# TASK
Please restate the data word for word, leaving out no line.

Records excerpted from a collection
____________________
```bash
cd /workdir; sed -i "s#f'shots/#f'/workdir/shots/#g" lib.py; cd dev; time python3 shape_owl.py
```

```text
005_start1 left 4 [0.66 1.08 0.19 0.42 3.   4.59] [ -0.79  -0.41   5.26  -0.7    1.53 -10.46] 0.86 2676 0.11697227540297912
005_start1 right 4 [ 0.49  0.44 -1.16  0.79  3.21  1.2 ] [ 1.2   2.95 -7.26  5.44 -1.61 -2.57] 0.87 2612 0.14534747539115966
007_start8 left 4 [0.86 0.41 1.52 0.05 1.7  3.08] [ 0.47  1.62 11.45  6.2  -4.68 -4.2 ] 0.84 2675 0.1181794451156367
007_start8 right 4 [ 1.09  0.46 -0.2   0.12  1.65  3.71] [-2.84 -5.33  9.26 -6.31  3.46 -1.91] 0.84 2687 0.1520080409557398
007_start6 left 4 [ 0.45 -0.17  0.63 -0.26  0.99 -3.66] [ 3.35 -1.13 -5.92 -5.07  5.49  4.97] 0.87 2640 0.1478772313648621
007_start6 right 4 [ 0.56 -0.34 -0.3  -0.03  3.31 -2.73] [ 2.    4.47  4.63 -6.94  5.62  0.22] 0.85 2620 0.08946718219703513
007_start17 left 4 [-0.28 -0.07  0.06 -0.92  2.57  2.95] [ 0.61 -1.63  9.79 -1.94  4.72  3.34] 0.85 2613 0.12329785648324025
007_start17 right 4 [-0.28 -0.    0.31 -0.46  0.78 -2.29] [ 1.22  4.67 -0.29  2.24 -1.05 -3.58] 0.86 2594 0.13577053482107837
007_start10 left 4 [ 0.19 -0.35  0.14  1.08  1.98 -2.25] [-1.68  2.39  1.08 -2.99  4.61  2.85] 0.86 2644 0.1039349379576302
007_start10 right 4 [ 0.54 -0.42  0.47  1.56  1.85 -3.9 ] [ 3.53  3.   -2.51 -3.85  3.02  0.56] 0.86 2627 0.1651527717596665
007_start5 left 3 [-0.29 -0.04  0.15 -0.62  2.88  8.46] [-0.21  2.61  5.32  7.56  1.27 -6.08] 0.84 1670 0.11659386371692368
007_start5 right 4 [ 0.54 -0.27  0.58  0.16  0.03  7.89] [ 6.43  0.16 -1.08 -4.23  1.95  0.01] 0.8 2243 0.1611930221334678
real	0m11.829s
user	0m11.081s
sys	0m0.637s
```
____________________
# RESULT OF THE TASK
```bash
cd /workdir; sed -i "s#f'shots/#f'/workdir/shots/#g" lib.py; cd dev; time python3 shape_owl.py
```

```text
005_start1 left 4 [0.66 1.08 0.19 0.42 3.   4.59] [ -0.79  -0.41   5.26  -0.7    1.53 -10.46] 0.86 2676 0.11697227540297912
005_start1 right 4 [ 0.49  0.44 -1.16  0.79  3.21  1.2 ] [ 1.2   2.95 -7.26  5.44 -1.61 -2.57] 0.87 2612 0.14534747539115966
007_start8 left 4 [0.86 0.41 1.52 0.05 1.7  3.08] [ 0.47  1.62 11.45  6.2  -4.68 -4.2 ] 0.84 2675 0.1181794451156367
007_start8 right 4 [ 1.09  0.46 -0.2   0.12  1.65  3.71] [-2.84 -5.33  9.26 -6.31  3.46 -1.91] 0.84 2687 0.1520080409557398
007_start6 left 4 [ 0.45 -0.17  0.63 -0.26  0.99 -3.66] [ 3.35 -1.13 -5.92 -5.07  5.49  4.97] 0.87 2640 0.1478772313648621
007_start6 right 4 [ 0.56 -0.34 -0.3  -0.03  3.31 -2.73] [ 2.    4.47  4.63 -6.94  5.62  0.22] 0.85 2620 0.08946718219703513
007_start17 left 4 [-0.28 -0.07  0.06 -0.92  2.57  2.95] [ 0.61 -1.63  9.79 -1.94  4.72  3.34] 0.85 2613 0.12329785648324025
007_start17 right 4 [-0.28 -0.    0.31 -0.46  0.78 -2.29] [ 1.22  4.67 -0.29  2.24 -1.05 -3.58] 0.86 2594 0.13577053482107837
007_start10 left 4 [ 0.19 -0.35  0.14  1.08  1.98 -2.25] [-1.68  2.39  1.08 -2.99  4.61  2.85] 0.86 2644 0.1039349379576302
007_start10 right 4 [ 0.54 -0.42  0.47  1.56  1.85 -3.9 ] [ 3.53  3.   -2.51 -3.85  3.02  0.56] 0.86 2627 0.1651527717596665
007_start5 left 3 [-0.29 -0.04  0.15 -0.62  2.88  8.46] [-0.21  2.61  5.32  7.56  1.27 -6.08] 0.84 1670 0.11659386371692368
007_start5 right 4 [ 0.54 -0.27  0.58  0.16  0.03  7.89] [ 6.43  0.16 -1.08 -4.23  1.95  0.01] 0.8 2243 0.1611930221334678
real	0m11.829s
user	0m11.081s
sys	0m0.637s
```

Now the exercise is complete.